SIMON: Mr. Meyer, who's been combining those numbers, health care professionals or politicians and bureaucrats?

MEYER: (Laughter) So in Virginia, we know it was happening at the top level. We know that they were being told viral tests and antibody test data, and they were combining it together because another benefit of combining them is that it makes your per capita testing rate go up because it says more tests, right? In other states - in Georgia, in Pennsylvania, in Texas - Vermont and Maine were recently doing this as well - the labs that conduct these tests know what kind of tests they're conducting and should be reporting them separately. And other states have had no problem reporting these two kinds of tests separately. And so it would really surprise me that if this was happening at the health care level. I think in most states, it's happening at the top level.

SIMON: And remind us what the risk is in misreporting data or misrepresenting it?

MEYER: There are a number of states that have pegged their reopening to basically the rate of tests that come back positive. And if you combine these two types of tests, it really skews that metric. In most cases, it makes it lower than it would otherwise be, and it looks more favorable to the public. And there's some concern that states are opening - reopening before their own metrics say they should basically because they're not working with the right kind of data and they've combined these two tests.

SIMON: Mr. Meyer, there's so many numbers, and they can seem confusing and bewildering. What numbers do you keep your eyes on that can really tell us how we're doing?

MEYER: There's two numbers that I look at in any state, the number of new cases per day and then the positivity rate or the percent of tests that come back positive every day, because there are some states where the number of new cases is going up, but the positive rate is falling very quickly. And if we're confident that those states are only telling us viral tests, then that means that probably what we're seeing isn't that the outbreak is growing; it's that the state is testing more people, and it's discovering more cases that were already out there.

Two other metrics that I keep an eye on are whatever the kind of new hospitalization admittance rate or new ER admittance rate for COVID is. That's a fairly good metric of, how well was the disease contained a week or two ago? Because of - that's - a week or two is, like, the lag on how long it takes a new COVID infection to get bad enough to show up at the hospital. And then the other one is deaths, of course. But it's almost giving us the state of what the outbreak was a month ago.
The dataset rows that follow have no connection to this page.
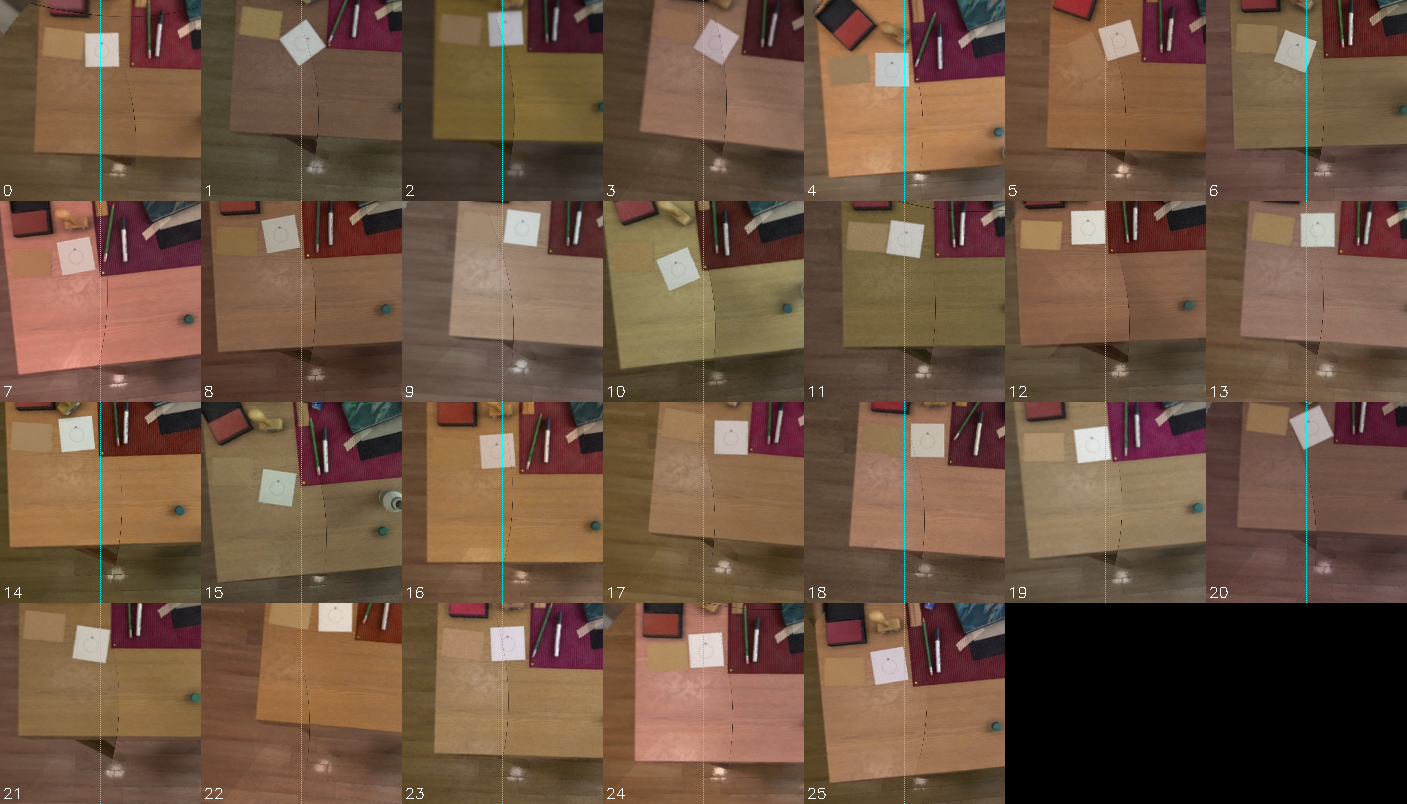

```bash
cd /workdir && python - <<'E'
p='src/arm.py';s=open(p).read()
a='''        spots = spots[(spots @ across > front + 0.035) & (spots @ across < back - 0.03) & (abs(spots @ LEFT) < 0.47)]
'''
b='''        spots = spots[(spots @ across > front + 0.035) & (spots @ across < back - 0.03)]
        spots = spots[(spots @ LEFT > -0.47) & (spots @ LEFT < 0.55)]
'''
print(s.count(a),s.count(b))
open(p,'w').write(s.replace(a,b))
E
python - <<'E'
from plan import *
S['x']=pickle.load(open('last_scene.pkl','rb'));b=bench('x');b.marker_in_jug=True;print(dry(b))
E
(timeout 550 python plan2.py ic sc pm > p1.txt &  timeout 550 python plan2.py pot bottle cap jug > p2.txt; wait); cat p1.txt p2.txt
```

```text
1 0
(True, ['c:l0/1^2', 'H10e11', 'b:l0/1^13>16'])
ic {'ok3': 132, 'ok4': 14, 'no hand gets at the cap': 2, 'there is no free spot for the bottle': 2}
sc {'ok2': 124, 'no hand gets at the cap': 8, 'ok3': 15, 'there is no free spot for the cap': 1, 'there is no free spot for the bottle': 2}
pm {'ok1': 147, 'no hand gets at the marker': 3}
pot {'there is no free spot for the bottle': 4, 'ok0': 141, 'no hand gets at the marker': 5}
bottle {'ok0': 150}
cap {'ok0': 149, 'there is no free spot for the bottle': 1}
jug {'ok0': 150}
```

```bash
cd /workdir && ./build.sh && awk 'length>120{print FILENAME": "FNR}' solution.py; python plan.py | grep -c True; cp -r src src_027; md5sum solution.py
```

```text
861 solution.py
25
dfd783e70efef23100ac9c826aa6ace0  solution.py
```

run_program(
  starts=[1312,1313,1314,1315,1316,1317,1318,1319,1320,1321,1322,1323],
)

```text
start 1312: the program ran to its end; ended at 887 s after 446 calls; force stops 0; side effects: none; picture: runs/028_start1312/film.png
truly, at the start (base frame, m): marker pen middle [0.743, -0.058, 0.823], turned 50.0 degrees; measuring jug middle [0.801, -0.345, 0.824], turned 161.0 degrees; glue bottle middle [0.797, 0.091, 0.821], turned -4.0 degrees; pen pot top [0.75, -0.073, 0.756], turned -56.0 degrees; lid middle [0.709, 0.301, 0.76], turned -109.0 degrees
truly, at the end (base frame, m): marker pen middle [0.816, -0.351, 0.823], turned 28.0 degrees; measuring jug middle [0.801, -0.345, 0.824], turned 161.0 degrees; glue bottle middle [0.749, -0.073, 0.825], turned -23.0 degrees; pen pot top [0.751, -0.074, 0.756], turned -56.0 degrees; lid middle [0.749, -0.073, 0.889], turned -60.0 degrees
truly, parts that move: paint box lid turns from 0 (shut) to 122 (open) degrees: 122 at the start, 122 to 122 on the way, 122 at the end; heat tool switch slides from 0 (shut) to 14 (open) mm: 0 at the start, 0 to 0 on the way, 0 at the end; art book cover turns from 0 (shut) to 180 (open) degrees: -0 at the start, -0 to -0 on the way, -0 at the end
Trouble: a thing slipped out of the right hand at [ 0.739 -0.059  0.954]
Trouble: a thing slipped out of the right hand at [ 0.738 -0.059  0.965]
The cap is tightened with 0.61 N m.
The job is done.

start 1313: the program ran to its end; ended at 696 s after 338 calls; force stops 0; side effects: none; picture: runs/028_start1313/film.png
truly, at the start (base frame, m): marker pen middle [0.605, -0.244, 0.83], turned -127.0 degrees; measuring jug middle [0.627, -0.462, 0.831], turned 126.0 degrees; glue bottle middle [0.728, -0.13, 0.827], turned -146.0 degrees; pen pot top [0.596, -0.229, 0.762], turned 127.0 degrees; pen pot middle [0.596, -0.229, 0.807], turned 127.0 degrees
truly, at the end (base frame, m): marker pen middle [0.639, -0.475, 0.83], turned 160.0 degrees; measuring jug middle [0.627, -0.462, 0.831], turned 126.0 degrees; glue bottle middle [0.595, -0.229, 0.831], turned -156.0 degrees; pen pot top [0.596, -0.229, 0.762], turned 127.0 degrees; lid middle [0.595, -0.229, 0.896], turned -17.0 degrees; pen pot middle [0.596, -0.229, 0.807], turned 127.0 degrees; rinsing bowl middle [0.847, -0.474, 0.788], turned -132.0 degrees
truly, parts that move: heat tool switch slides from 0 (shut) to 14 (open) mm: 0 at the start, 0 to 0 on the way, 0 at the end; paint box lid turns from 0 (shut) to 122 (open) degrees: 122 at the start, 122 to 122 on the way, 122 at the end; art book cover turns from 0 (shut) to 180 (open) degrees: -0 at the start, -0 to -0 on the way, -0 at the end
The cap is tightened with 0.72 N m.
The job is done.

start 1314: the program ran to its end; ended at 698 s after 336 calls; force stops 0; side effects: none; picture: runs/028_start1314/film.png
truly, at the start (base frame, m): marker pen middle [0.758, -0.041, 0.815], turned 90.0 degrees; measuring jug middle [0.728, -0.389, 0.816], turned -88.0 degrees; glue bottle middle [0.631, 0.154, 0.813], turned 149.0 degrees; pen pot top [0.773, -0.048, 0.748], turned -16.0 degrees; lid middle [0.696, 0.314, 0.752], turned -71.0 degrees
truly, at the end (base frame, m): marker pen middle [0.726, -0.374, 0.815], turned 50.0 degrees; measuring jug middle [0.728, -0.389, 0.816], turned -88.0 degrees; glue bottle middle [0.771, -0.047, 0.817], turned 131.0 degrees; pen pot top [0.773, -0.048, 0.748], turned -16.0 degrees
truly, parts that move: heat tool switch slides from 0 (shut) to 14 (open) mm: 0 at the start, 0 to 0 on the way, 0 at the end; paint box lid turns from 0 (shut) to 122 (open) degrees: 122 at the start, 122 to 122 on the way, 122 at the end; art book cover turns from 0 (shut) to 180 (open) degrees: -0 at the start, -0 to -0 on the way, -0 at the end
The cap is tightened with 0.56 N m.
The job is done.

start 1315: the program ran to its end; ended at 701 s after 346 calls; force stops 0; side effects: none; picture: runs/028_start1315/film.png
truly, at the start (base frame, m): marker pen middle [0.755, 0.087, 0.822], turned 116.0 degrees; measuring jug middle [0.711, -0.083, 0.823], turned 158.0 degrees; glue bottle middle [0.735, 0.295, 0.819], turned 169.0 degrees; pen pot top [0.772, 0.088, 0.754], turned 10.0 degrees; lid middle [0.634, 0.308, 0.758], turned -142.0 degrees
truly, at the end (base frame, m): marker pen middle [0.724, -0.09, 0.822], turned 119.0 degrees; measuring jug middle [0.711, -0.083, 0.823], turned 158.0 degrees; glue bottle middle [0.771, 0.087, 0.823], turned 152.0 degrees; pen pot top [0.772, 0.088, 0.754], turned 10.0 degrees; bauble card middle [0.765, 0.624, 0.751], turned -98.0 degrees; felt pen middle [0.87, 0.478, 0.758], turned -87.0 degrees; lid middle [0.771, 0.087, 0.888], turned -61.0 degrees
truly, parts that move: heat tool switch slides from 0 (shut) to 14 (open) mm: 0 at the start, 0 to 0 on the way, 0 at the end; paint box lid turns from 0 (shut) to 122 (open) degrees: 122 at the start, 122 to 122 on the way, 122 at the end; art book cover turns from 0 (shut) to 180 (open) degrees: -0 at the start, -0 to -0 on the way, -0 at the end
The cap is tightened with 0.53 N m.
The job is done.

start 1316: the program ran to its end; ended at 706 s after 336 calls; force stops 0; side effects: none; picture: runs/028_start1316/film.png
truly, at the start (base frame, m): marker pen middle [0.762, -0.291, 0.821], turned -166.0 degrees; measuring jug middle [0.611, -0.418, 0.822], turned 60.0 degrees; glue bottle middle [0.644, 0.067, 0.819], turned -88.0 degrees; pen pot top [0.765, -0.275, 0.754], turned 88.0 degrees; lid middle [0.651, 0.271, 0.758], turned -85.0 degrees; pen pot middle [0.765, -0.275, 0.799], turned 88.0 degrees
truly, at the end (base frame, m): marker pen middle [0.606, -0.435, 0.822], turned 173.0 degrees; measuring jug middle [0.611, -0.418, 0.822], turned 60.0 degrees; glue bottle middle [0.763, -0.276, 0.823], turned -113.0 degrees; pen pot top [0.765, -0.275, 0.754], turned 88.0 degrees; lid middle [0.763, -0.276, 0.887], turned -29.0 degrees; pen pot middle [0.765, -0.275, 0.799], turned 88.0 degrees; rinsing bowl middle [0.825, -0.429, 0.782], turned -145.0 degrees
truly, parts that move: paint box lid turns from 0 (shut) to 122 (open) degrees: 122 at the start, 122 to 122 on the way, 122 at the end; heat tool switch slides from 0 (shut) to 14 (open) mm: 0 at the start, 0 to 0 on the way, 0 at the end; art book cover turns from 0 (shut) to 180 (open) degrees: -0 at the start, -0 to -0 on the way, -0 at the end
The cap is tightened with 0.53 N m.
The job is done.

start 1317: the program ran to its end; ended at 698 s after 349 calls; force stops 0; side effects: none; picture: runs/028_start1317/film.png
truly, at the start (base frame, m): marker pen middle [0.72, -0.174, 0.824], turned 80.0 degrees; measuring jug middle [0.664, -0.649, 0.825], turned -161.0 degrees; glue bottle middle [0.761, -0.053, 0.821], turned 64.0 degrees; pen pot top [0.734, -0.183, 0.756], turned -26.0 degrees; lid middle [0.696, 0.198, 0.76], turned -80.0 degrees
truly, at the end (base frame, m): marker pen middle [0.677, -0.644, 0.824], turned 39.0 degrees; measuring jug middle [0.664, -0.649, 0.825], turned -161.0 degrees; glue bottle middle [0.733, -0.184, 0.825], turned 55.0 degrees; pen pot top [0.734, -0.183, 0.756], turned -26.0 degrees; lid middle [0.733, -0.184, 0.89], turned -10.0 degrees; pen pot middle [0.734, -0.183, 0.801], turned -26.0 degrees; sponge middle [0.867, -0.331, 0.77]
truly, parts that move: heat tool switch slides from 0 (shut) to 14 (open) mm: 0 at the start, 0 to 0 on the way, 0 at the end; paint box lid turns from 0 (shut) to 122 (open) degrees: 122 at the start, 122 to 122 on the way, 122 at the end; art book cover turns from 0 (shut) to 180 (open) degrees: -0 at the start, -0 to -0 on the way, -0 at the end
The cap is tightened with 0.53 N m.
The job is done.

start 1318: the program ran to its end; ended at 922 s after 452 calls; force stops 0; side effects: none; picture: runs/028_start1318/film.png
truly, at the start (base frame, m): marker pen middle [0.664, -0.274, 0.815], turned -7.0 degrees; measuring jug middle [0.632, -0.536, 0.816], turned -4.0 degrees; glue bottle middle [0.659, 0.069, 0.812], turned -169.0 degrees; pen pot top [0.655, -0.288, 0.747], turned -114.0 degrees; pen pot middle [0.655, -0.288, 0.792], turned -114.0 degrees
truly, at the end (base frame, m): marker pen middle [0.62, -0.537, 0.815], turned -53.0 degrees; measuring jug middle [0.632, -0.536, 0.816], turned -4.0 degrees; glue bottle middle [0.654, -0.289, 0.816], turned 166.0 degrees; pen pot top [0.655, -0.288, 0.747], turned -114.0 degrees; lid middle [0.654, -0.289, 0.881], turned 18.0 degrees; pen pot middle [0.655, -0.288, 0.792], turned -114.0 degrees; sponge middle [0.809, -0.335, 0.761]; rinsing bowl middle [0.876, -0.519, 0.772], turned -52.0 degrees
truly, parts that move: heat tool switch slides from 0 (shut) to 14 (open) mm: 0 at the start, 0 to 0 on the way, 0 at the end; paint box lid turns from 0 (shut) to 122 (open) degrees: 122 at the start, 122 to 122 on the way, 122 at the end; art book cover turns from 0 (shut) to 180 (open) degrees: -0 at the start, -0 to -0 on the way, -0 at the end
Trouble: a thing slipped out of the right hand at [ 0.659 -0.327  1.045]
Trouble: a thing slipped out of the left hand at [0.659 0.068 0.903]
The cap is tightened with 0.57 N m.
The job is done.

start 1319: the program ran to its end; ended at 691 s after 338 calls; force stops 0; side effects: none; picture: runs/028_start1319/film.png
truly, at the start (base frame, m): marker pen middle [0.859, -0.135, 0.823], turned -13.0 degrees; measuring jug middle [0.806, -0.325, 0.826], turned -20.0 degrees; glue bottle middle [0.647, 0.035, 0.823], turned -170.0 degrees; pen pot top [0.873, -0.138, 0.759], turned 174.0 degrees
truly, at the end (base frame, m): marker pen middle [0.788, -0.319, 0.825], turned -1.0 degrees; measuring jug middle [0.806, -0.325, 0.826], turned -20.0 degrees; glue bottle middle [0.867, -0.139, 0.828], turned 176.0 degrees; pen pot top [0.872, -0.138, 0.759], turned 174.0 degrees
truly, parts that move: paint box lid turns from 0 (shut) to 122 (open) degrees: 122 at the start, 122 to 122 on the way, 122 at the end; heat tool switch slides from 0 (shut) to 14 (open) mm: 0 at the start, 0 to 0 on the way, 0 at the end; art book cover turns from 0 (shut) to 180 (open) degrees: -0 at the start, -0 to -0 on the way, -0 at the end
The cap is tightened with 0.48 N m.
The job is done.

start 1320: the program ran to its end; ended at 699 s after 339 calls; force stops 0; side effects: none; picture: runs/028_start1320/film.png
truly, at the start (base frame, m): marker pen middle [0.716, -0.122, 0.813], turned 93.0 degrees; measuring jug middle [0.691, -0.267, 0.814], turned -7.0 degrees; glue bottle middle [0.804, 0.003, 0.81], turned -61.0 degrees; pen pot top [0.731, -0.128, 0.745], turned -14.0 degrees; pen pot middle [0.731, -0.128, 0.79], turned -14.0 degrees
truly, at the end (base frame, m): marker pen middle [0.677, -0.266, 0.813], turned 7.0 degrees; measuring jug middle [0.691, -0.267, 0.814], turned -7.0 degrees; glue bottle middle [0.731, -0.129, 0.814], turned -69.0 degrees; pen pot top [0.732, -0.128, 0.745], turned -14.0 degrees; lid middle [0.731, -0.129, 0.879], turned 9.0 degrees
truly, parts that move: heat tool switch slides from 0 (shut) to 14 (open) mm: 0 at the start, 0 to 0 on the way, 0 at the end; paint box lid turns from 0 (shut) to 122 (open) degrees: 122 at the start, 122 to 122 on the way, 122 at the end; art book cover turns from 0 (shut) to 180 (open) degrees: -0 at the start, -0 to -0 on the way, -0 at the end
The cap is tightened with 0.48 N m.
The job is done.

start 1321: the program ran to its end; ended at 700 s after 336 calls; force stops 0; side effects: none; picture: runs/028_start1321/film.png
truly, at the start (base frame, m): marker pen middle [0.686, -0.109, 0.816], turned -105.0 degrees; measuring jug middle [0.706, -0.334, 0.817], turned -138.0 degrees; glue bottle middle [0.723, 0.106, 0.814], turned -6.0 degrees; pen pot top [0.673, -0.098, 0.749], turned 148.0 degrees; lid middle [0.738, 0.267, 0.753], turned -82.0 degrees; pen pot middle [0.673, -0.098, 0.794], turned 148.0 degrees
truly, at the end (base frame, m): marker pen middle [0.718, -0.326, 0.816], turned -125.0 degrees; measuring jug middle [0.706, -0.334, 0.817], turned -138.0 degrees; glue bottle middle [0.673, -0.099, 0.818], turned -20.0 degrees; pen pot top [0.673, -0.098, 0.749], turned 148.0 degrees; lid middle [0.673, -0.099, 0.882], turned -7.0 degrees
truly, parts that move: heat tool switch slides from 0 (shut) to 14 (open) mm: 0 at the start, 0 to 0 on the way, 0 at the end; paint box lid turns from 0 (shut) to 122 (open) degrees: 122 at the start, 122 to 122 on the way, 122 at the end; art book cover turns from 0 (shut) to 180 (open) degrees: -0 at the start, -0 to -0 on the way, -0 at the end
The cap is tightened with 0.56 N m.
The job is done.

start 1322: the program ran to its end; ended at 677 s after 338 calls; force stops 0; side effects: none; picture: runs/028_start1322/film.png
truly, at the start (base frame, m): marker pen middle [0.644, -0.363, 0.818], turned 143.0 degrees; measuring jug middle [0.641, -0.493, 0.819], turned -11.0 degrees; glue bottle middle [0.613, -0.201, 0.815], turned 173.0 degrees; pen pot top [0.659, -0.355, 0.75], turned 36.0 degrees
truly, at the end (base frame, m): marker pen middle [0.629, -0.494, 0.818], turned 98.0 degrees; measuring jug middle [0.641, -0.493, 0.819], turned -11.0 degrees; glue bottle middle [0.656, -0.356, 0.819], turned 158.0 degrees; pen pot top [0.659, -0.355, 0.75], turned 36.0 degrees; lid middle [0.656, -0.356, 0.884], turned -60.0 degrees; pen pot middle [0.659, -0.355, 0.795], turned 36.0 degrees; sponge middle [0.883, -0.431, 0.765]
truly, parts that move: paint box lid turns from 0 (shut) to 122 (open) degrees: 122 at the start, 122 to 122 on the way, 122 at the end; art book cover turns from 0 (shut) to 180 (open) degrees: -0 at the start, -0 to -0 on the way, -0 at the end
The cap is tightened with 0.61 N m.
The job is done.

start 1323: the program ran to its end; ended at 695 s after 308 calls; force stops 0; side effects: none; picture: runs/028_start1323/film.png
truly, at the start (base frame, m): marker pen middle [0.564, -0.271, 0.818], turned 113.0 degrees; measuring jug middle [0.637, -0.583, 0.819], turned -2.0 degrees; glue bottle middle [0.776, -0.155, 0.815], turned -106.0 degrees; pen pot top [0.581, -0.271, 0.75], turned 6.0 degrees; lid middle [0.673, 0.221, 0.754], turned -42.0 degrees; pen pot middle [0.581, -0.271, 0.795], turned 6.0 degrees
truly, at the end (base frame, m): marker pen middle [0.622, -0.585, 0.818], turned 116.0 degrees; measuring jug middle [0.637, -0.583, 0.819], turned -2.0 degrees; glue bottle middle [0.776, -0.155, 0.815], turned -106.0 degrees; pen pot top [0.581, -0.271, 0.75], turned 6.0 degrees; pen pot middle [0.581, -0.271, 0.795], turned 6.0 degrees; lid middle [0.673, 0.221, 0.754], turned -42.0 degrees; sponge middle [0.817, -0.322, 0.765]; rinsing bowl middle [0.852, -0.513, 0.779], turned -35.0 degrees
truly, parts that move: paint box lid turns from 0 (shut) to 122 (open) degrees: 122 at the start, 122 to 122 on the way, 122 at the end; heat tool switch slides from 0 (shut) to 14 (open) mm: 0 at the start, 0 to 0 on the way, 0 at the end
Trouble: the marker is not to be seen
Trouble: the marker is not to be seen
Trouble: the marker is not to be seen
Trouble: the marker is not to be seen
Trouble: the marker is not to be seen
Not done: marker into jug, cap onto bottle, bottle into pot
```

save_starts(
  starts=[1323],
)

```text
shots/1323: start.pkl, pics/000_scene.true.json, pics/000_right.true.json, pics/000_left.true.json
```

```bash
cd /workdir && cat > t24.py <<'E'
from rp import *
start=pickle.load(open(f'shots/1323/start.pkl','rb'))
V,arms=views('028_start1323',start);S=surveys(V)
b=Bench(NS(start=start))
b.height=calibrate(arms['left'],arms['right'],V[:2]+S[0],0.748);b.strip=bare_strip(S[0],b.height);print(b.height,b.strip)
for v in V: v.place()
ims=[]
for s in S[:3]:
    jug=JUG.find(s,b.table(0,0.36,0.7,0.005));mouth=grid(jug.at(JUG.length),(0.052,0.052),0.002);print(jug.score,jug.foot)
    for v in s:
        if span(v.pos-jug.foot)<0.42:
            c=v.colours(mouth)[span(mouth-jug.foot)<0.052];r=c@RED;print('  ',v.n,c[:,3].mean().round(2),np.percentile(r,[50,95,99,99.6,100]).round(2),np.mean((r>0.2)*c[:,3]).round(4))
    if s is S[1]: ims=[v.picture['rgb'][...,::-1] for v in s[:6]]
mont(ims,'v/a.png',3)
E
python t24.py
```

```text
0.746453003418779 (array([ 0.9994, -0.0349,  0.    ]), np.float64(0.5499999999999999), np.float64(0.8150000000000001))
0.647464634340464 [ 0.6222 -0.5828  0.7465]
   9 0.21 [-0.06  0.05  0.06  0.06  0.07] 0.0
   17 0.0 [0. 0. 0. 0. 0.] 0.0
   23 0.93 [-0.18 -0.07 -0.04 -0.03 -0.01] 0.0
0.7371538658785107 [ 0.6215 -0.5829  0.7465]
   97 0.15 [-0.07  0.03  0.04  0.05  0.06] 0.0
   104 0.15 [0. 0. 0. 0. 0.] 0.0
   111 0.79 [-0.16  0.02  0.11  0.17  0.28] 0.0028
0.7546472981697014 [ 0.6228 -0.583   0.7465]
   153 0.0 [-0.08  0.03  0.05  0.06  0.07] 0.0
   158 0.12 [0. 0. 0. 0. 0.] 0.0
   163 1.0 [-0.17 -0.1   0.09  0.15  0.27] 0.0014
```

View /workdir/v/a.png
SIMON: It's hard to make decisions effectively in a lag, isn't it?

MEYER: Exactly. And I think most states, at this point, have started to phase back some of their shelter-in-place or social distancing policies. And what's hard is that we won't really have the data to know, you know, what's safe and what isn't and what is resulting in a surge of new infections for another few weeks.

SIMON: Robinson Meyer is co-founder of the COVID Tracking Project. Thank you so much for being with us.

MEYER: Absolutely. Thank you for having me.